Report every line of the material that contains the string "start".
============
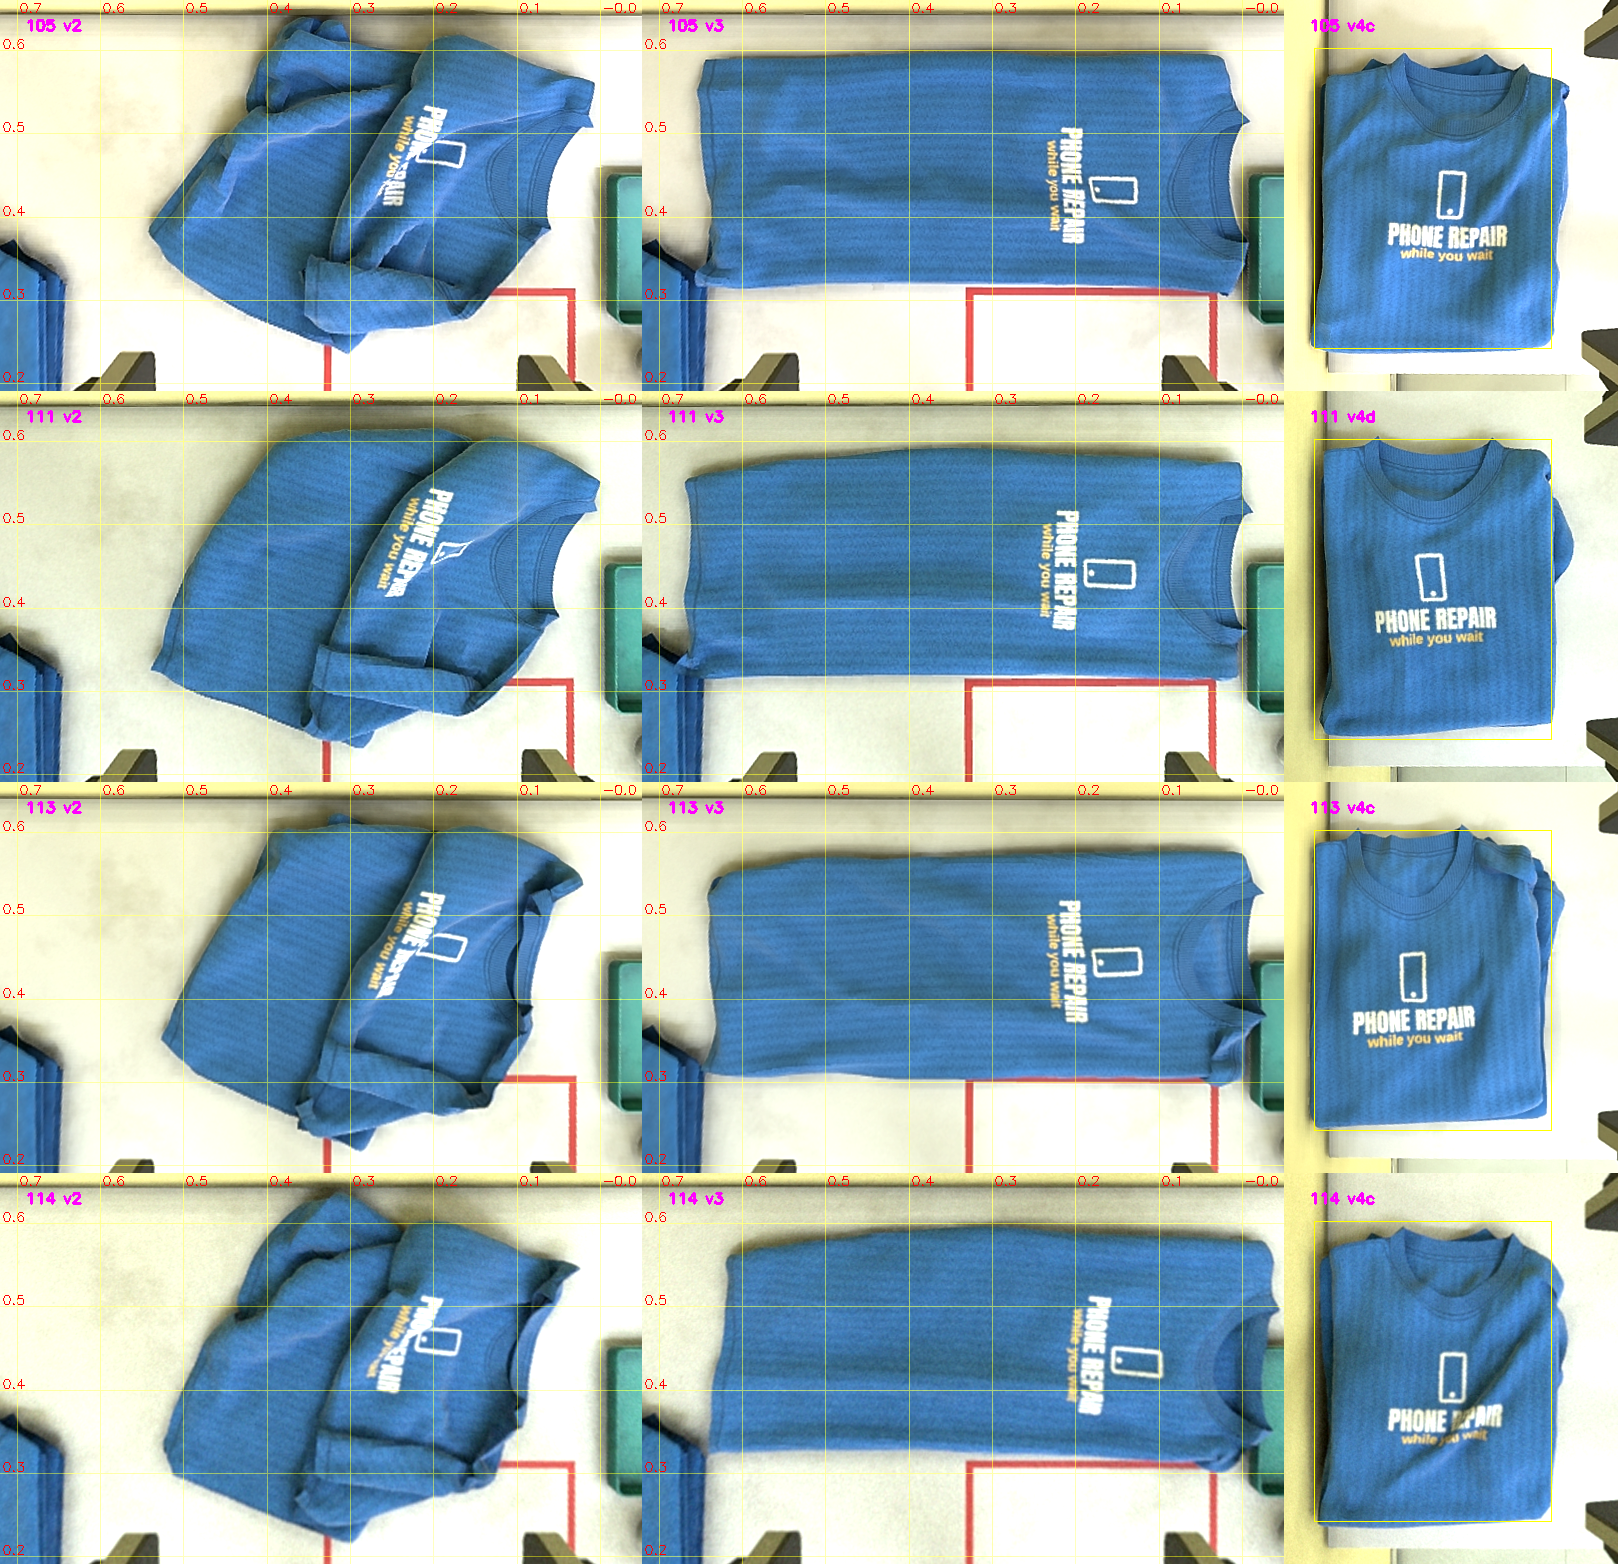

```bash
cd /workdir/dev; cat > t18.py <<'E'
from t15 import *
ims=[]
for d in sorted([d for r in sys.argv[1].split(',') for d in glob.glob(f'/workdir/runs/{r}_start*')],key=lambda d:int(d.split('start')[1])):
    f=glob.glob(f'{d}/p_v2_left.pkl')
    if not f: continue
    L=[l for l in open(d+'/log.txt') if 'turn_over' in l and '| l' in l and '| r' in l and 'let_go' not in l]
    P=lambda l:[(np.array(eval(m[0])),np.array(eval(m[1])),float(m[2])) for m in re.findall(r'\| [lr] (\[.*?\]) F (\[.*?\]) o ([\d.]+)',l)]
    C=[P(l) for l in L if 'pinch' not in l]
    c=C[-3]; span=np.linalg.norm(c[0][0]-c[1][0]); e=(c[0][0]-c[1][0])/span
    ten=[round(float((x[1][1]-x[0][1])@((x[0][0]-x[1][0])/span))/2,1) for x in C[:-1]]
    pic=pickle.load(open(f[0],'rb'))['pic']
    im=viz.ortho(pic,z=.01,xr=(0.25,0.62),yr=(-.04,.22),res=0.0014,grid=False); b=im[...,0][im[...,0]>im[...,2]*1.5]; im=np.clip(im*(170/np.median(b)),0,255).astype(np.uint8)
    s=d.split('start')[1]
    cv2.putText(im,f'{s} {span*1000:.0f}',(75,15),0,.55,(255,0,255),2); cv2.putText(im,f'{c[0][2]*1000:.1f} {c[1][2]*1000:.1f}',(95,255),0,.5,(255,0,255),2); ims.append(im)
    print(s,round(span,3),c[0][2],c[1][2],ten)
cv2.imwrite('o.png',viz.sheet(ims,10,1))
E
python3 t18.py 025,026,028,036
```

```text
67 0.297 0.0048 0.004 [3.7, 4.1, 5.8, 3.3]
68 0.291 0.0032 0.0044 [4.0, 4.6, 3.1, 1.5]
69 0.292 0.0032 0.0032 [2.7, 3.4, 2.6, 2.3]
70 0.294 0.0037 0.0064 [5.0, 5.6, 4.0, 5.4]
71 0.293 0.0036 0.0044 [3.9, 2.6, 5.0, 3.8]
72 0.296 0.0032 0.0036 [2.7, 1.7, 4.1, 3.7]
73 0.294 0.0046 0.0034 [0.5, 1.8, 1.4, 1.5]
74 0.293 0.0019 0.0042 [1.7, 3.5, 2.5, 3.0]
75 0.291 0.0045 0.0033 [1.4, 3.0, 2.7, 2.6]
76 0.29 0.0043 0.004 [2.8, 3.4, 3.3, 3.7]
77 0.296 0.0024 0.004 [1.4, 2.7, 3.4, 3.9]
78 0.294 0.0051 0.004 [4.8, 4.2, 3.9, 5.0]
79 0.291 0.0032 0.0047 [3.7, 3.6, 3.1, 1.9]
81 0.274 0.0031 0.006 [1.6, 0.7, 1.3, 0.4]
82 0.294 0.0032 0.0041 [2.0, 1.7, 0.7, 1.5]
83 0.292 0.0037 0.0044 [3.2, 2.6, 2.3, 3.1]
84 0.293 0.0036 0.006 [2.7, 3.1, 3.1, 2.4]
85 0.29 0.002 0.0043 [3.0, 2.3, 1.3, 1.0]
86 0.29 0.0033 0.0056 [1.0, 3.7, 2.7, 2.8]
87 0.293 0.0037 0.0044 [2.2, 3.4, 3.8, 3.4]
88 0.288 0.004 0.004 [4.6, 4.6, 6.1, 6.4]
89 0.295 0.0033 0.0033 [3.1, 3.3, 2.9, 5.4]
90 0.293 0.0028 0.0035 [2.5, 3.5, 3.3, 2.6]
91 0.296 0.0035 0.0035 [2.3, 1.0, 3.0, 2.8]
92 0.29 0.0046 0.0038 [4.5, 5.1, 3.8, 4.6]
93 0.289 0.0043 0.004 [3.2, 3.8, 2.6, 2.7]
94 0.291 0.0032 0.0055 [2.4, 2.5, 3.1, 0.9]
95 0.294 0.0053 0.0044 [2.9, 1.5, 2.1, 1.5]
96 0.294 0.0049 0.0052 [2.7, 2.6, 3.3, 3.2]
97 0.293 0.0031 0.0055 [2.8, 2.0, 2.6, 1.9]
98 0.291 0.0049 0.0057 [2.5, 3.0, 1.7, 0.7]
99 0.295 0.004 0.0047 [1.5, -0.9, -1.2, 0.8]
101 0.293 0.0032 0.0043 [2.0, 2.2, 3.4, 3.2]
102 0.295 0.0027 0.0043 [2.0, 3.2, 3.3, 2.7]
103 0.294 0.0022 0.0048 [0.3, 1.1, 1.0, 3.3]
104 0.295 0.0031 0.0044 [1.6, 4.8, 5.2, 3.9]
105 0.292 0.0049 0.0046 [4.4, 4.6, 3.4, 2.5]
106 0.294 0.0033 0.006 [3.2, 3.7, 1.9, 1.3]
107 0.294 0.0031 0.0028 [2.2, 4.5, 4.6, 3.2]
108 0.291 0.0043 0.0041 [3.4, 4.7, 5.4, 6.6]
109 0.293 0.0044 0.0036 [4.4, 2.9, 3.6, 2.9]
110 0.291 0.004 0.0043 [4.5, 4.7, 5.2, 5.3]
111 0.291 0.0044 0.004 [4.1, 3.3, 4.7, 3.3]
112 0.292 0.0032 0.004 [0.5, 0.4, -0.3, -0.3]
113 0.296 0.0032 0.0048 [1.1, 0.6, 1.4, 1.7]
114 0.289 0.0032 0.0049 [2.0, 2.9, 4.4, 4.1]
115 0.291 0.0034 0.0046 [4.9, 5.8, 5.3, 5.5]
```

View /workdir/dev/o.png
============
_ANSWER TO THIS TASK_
for d in sorted([d for r in sys.argv[1].split(',') for d in glob.glob(f'/workdir/runs/{r}_start*')],key=lambda d:int(d.split('start')[1])):
    s=d.split('start')[1]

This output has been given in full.